Over the course of the last three years King has changed about two thirds of the agencies’ leadership, making internal promotions such as Nadine Young, now the CEO of Starcom, and David Hackworthy, Publicis Groupe UK chief strategy officer, and also bringing in fresh blood, like Charlie Rudd as the CEO of Leo Burnett and Ben Mooge, the Publicis Groupe UK chief creative officer, and, more recently, John Hadfield, the incoming CEO of Publicis.Poke, and Chris Kay, the in-coming CEO of Saatchi & Saatchi. And she’s brought in new agencies too, nicely broadening the Groupe offer with the acquisition of integrated B2B marketing agency Octopus and boutique PR agency Taylor Herring.

These changes are helping drive a new buoyancy in the UK group after last year’s inevitable contraction. Last week King helped Zenith retain and expand the £63m media account for Nestle, while Publicis Groupe’s second quarter results revealed 10 percent organic growth for the UK.

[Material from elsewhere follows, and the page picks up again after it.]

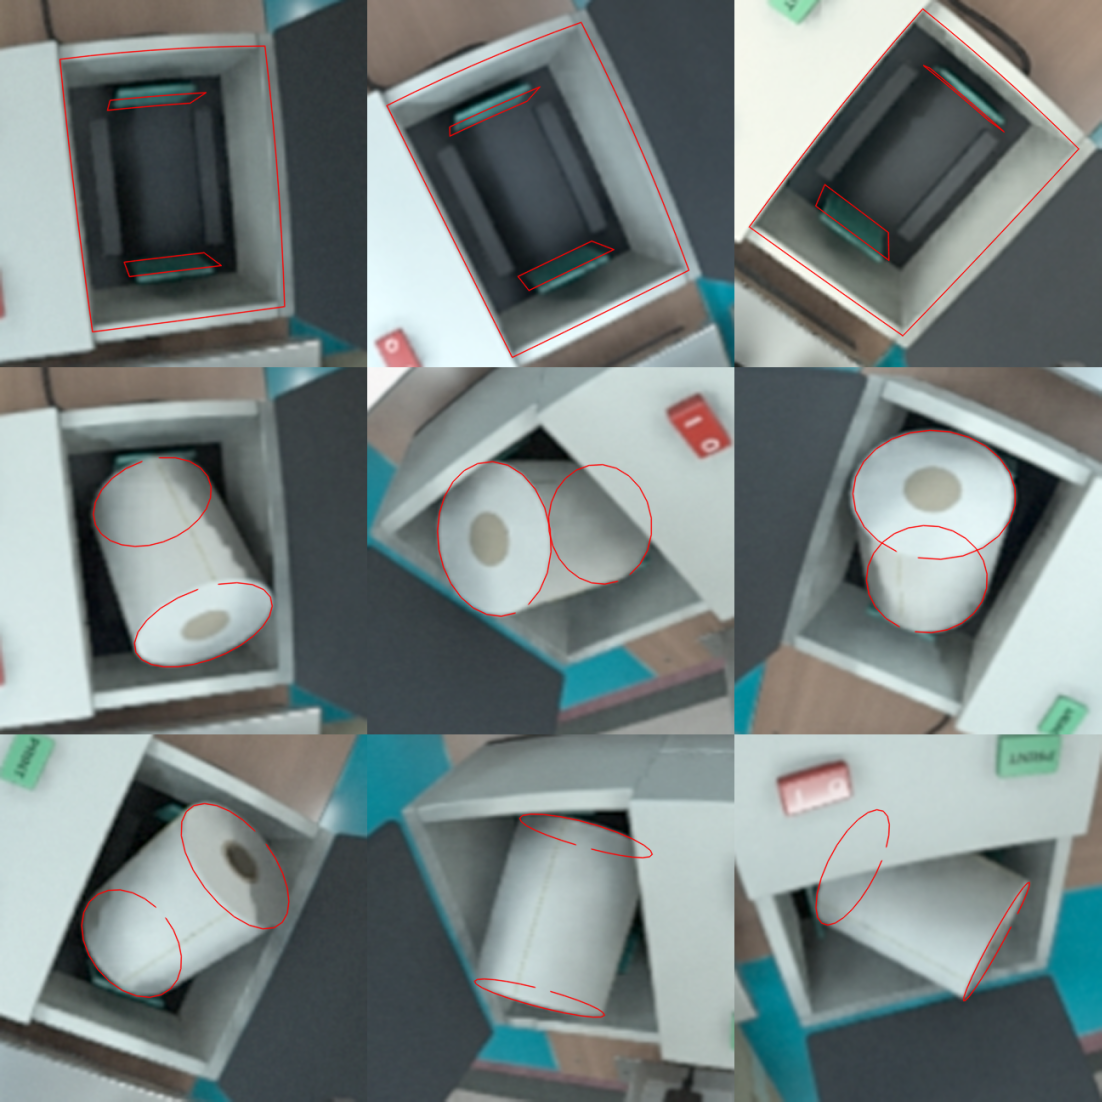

King is characteristically optimistic things are going to keep getting better. “More and more clients are looking for help with their own transformation journey, they’re having to transform on the hoof, and we can help them with a lot of that across the Groupe. Clients need business partners, not suppliers, to help them navigate that journey, and that’s where the group’s strengths come in. We can pull all the right people together and create a customised service model team to help drive that high end transformation stuff.”

When I ask Sadoun what he hopes King will deliver for PG over the next three years, his answer is short and on point: “I hope she will continue to lead the change in the UK market when it comes to our product. Make Publicis in the UK one of the most diverse and equitable places to work. And win in the new business battlefield.” It’s exactly the sort of brief King lives for.